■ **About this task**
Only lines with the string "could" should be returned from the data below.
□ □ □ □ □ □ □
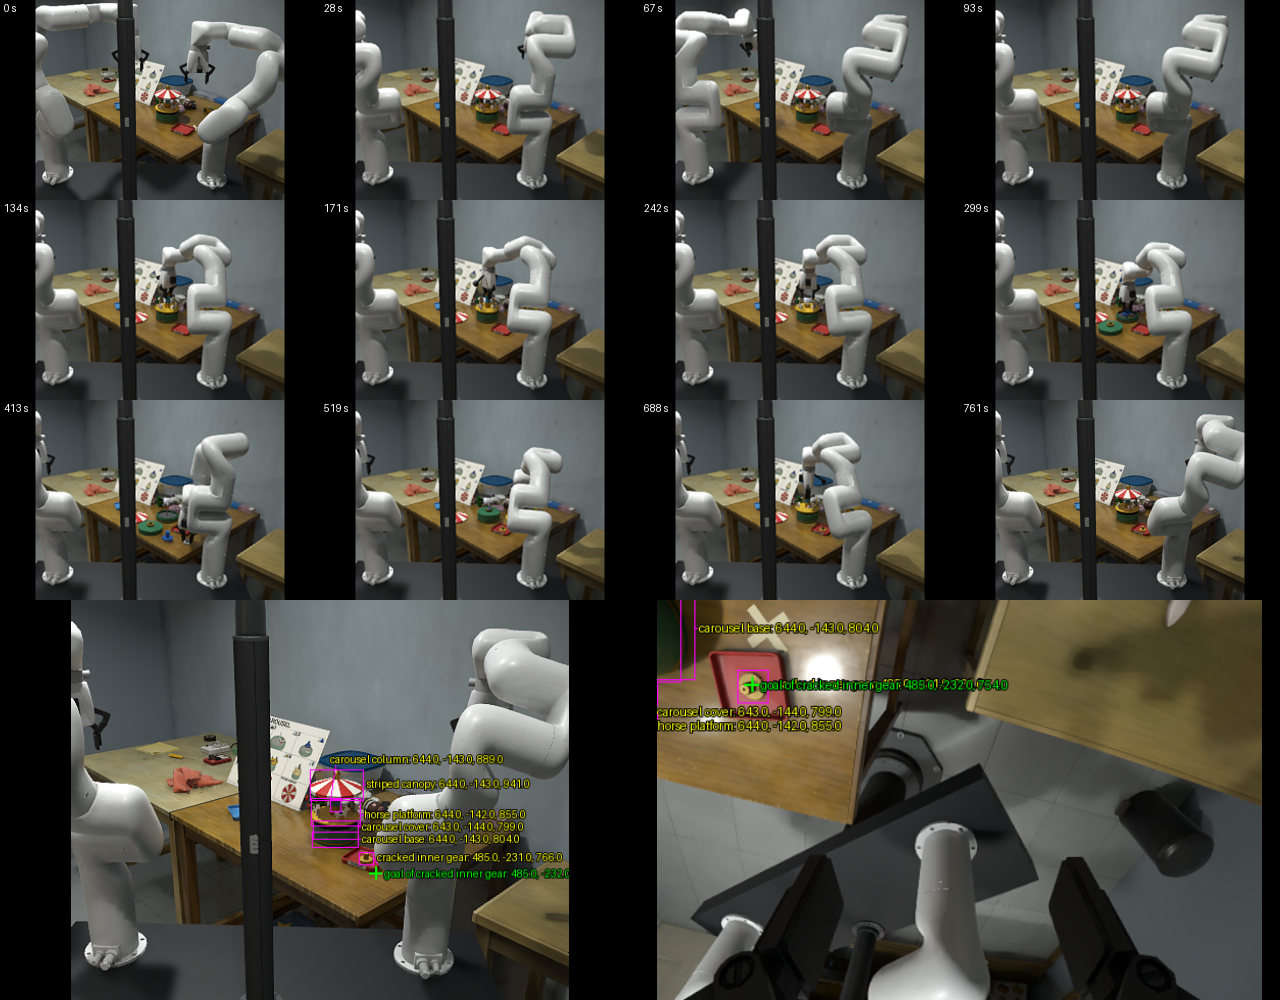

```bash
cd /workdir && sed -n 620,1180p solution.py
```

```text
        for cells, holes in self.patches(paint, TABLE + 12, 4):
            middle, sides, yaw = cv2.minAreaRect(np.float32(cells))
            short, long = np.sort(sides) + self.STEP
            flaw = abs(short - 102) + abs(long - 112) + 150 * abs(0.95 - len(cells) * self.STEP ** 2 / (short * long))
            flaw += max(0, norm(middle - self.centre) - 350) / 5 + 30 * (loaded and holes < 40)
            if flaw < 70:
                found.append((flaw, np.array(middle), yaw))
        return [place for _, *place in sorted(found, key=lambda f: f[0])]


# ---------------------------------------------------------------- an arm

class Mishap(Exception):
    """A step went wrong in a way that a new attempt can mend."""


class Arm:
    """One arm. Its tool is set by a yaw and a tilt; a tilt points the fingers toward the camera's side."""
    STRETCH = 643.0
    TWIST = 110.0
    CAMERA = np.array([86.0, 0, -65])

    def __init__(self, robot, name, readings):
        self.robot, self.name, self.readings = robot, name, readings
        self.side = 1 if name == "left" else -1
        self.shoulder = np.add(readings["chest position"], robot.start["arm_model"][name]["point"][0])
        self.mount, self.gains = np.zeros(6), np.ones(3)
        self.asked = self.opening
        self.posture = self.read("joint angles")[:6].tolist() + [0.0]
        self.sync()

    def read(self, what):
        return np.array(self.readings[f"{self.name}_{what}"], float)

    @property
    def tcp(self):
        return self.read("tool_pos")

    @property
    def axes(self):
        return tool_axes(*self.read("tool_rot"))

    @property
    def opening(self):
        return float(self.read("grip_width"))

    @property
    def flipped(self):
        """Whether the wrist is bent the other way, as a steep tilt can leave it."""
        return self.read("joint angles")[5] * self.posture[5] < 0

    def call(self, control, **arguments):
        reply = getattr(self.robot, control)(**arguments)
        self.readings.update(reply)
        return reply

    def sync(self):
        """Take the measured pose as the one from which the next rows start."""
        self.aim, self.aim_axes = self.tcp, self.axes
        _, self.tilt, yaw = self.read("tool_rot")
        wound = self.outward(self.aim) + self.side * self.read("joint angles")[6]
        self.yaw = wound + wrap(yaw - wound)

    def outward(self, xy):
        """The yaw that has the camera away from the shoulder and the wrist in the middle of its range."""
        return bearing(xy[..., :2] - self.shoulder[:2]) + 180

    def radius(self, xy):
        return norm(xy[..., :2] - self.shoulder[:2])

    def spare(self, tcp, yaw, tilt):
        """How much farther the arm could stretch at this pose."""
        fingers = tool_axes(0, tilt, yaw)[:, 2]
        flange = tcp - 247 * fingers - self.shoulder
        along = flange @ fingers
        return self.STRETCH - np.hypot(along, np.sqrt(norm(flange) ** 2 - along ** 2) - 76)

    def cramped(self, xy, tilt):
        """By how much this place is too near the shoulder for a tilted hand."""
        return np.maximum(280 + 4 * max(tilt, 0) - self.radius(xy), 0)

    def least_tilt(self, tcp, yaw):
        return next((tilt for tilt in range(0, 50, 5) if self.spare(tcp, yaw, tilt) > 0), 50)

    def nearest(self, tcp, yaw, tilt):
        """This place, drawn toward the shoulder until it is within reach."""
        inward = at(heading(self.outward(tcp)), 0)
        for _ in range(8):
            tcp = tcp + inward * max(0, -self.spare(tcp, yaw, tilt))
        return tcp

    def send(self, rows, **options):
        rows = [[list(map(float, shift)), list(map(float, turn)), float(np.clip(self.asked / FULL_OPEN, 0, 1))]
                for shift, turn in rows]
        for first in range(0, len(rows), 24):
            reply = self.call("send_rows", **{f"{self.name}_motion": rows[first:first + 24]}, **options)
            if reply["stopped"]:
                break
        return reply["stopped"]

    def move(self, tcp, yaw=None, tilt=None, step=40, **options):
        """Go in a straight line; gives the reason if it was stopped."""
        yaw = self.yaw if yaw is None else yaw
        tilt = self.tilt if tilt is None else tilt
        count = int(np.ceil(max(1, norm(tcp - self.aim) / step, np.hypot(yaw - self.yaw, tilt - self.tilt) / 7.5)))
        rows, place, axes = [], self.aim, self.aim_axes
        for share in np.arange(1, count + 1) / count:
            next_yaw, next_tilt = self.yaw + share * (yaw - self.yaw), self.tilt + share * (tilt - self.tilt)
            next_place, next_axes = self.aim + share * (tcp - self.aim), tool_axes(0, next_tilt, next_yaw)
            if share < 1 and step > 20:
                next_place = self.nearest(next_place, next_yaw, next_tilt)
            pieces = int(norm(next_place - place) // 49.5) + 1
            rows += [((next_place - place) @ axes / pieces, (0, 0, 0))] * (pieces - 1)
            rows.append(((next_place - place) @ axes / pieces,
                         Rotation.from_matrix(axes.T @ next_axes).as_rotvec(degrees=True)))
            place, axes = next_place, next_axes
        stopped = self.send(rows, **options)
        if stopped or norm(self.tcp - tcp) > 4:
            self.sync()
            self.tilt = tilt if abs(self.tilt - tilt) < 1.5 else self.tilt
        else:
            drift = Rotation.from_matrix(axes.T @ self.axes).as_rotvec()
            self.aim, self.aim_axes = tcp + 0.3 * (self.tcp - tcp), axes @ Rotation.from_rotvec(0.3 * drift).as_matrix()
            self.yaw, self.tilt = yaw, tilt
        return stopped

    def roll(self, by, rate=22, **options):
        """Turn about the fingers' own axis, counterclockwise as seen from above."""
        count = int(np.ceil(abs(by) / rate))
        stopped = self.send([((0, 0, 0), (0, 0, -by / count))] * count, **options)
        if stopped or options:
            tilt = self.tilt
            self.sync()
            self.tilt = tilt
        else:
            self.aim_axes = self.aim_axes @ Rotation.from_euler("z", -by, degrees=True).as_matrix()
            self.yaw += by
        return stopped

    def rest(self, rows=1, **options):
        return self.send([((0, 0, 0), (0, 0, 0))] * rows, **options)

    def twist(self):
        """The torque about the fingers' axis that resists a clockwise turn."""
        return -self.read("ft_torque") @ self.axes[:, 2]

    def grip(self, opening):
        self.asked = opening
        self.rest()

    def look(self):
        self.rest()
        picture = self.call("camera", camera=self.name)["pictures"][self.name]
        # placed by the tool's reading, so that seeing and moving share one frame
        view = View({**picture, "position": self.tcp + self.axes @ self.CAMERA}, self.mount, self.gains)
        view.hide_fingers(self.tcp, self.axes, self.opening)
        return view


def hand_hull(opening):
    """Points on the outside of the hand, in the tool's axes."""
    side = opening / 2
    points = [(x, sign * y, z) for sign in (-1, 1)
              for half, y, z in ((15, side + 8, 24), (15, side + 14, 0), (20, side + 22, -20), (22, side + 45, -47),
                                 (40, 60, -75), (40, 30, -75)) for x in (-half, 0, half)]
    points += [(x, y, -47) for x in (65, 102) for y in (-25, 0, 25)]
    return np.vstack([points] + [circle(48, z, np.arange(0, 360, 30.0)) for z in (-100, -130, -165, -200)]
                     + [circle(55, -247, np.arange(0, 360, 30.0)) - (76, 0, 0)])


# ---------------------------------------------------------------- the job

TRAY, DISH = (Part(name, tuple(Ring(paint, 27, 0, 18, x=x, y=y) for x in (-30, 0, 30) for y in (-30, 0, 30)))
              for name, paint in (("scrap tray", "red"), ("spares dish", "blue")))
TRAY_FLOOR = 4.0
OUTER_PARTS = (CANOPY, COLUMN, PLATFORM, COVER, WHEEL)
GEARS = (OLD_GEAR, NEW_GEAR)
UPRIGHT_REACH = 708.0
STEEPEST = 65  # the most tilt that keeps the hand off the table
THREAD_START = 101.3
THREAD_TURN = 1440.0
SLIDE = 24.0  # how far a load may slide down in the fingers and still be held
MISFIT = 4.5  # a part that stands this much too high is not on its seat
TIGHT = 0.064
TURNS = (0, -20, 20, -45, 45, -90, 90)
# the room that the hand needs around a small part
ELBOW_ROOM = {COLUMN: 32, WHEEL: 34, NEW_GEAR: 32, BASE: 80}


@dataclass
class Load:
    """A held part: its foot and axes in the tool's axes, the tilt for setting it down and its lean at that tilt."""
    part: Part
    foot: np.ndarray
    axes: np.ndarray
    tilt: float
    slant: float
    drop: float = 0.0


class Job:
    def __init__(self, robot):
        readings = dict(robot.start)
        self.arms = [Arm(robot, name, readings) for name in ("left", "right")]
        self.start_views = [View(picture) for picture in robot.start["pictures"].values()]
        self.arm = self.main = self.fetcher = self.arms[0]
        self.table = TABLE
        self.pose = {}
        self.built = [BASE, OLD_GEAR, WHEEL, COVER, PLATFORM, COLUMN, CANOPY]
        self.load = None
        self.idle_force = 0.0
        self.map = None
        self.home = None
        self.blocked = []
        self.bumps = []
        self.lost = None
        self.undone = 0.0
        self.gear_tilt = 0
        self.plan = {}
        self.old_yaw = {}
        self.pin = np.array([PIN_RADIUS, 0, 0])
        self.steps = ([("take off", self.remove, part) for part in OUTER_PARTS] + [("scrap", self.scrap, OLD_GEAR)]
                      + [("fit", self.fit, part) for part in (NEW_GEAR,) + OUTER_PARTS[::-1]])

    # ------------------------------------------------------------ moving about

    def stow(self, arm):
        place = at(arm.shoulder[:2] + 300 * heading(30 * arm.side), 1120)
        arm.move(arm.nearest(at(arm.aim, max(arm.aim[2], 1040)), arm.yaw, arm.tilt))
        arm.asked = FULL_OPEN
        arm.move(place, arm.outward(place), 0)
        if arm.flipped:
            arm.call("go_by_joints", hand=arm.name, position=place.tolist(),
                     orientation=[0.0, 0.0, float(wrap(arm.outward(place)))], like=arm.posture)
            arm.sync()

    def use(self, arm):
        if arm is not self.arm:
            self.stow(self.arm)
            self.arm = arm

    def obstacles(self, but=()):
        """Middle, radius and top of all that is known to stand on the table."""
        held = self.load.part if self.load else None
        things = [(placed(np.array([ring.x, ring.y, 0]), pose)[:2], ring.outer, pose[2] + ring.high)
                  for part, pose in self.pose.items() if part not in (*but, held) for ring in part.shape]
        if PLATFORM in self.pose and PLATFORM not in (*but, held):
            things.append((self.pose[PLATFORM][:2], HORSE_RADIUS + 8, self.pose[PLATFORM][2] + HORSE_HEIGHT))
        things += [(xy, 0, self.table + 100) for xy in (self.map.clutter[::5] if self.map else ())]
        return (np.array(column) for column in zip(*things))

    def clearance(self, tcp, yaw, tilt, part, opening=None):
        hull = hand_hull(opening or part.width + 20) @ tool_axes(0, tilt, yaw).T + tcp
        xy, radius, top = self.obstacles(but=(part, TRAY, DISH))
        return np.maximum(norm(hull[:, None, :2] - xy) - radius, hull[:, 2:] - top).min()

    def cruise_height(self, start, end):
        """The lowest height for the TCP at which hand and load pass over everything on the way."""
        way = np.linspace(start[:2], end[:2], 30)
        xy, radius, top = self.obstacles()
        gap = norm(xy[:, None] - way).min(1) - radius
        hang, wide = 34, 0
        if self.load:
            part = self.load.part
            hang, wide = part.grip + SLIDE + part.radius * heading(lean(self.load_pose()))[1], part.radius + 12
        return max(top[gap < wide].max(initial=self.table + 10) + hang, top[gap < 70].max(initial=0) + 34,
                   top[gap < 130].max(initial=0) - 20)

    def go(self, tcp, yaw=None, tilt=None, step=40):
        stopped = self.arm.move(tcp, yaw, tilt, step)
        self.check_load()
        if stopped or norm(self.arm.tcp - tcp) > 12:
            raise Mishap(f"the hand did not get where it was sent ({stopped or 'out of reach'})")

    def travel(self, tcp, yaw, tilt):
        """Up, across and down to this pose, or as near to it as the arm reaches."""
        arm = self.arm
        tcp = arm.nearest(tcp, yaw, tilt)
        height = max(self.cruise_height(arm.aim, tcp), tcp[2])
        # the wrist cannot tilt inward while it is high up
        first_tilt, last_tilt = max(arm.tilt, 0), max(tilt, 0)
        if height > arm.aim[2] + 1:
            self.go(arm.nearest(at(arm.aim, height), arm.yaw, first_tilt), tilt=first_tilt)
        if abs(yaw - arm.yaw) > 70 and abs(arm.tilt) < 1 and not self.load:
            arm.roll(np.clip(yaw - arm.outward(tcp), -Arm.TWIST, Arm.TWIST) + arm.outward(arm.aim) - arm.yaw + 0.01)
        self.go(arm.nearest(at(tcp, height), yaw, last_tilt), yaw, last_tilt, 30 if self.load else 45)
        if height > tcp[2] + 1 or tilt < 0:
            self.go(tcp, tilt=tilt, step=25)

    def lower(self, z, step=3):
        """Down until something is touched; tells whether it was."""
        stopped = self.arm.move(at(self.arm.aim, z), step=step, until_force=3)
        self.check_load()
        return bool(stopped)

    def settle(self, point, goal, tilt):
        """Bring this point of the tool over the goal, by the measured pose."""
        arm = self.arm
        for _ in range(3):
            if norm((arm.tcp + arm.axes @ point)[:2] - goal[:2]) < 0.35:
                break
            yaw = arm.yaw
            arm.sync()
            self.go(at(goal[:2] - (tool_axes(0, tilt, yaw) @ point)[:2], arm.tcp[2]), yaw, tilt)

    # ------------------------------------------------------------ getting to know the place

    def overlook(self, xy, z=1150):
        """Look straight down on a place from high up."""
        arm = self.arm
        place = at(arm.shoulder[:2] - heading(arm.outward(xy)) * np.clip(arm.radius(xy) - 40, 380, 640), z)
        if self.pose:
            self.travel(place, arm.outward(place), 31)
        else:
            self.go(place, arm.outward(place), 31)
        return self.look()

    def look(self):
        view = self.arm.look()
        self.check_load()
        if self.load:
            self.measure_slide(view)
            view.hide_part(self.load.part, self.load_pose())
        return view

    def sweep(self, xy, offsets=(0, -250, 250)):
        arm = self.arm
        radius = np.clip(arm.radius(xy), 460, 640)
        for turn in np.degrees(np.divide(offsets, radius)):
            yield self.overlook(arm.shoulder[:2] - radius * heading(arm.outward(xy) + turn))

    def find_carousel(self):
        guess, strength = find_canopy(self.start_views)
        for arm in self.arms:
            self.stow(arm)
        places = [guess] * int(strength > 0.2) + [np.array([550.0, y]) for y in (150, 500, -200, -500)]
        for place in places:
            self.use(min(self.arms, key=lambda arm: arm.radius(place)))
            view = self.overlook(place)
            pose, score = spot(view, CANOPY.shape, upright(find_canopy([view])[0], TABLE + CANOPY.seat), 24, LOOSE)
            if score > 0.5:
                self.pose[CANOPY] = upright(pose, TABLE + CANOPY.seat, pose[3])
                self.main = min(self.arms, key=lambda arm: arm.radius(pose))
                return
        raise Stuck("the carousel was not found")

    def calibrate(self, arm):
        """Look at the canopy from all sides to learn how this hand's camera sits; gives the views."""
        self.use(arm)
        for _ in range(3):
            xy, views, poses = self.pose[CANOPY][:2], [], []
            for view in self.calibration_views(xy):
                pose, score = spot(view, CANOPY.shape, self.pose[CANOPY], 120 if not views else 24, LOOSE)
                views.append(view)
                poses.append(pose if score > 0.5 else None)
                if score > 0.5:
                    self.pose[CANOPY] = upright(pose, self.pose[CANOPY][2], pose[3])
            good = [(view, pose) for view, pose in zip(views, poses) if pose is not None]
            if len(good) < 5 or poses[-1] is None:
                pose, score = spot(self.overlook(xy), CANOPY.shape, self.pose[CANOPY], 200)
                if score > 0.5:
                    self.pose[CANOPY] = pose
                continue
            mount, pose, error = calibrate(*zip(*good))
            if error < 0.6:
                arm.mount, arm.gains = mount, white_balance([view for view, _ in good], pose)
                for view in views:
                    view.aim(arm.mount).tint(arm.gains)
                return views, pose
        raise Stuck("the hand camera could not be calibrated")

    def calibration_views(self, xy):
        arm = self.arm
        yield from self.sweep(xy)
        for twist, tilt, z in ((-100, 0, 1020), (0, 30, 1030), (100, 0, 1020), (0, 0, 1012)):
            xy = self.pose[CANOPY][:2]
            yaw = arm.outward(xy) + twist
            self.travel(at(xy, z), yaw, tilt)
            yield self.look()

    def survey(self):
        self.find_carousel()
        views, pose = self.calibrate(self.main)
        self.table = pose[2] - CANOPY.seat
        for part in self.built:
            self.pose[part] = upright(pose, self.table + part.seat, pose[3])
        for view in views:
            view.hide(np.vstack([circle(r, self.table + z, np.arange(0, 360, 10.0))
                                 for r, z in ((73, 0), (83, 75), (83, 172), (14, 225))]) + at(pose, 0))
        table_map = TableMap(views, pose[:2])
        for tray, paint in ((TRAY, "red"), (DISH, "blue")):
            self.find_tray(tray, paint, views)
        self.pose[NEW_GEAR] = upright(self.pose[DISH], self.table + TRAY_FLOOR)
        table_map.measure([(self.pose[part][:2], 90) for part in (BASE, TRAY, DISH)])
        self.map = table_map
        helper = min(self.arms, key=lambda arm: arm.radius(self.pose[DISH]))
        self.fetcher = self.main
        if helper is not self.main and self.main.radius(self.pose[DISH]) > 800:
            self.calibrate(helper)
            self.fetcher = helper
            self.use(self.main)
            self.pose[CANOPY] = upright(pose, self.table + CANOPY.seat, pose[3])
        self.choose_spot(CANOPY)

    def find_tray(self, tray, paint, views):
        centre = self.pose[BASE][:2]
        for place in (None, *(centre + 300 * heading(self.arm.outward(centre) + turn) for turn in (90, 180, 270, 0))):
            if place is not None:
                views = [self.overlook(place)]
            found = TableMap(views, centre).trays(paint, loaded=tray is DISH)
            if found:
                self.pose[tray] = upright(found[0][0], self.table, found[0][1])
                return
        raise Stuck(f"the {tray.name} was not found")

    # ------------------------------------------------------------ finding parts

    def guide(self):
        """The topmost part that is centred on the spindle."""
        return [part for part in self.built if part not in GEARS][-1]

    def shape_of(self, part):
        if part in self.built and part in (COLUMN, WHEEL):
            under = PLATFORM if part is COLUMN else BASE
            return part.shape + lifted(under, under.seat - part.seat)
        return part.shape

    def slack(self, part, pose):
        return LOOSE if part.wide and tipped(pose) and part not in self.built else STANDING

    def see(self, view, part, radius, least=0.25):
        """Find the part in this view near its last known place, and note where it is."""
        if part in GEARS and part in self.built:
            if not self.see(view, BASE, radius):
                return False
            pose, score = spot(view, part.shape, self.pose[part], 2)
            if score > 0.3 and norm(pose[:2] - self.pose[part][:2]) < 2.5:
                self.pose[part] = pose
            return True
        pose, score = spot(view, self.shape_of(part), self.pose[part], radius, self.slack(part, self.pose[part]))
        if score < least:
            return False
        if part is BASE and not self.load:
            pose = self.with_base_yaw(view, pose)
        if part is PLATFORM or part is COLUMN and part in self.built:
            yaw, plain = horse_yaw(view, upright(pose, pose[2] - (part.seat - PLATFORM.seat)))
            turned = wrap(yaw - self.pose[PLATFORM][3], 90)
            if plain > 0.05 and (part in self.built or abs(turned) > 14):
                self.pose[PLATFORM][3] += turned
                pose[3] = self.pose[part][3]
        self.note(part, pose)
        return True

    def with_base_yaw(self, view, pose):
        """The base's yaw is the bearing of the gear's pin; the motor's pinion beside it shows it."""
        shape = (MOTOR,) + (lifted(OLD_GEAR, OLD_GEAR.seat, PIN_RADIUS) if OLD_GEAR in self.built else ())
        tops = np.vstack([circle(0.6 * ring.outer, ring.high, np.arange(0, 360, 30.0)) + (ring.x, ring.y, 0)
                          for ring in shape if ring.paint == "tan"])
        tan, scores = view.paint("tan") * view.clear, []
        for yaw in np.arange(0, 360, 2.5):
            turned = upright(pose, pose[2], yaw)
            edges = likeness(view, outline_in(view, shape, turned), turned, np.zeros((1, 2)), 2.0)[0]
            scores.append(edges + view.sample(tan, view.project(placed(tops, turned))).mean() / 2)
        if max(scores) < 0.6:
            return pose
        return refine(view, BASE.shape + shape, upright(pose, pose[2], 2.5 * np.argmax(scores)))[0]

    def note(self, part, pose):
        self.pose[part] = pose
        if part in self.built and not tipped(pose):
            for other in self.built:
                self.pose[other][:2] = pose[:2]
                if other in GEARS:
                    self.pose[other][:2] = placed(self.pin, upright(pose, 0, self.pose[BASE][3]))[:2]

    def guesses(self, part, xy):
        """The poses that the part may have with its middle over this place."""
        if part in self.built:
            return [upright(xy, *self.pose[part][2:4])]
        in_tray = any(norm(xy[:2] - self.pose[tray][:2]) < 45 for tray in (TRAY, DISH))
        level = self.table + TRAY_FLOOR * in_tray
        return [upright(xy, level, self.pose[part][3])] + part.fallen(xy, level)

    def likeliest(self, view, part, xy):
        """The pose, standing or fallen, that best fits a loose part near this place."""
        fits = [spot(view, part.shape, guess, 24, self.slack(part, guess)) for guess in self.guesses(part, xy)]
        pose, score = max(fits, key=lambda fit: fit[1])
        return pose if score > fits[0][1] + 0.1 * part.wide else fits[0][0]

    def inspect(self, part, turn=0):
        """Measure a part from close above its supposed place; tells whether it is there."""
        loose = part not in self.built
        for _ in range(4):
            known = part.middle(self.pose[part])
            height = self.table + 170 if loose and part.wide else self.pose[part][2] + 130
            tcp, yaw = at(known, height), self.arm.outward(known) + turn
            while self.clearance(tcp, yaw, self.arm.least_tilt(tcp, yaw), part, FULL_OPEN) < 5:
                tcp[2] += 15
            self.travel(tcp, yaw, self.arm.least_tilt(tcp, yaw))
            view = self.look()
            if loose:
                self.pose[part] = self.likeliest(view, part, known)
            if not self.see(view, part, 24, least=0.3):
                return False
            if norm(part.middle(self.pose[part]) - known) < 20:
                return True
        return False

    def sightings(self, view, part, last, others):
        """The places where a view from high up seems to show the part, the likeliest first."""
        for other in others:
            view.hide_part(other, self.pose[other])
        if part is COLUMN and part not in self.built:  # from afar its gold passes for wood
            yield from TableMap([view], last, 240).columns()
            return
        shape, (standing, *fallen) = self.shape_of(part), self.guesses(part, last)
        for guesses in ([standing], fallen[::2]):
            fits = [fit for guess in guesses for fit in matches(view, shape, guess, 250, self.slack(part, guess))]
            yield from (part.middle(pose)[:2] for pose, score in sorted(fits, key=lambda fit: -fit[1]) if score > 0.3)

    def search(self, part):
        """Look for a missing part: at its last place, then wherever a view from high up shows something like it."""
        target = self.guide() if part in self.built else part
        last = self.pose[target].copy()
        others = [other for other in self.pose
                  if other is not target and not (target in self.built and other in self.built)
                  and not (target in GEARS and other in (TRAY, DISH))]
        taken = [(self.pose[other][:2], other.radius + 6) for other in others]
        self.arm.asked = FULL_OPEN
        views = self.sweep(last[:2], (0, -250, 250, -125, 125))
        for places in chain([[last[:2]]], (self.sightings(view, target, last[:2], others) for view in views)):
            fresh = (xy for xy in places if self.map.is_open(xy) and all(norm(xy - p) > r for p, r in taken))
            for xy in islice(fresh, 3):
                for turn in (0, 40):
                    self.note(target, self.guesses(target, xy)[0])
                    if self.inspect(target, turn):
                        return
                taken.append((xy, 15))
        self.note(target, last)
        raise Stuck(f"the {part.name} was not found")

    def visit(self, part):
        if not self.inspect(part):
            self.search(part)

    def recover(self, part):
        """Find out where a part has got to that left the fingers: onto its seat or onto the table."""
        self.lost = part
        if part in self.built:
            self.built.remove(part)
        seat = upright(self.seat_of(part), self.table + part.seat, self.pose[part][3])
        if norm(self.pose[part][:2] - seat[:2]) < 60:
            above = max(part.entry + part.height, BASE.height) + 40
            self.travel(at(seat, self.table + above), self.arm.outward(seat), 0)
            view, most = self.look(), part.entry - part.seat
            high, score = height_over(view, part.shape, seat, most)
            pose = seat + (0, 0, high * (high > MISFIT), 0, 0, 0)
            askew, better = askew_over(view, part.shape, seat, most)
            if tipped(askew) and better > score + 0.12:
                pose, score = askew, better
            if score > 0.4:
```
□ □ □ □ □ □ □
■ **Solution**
        """How much farther the arm could stretch at this pose."""
        raise Stuck("the hand camera could not be calibrated")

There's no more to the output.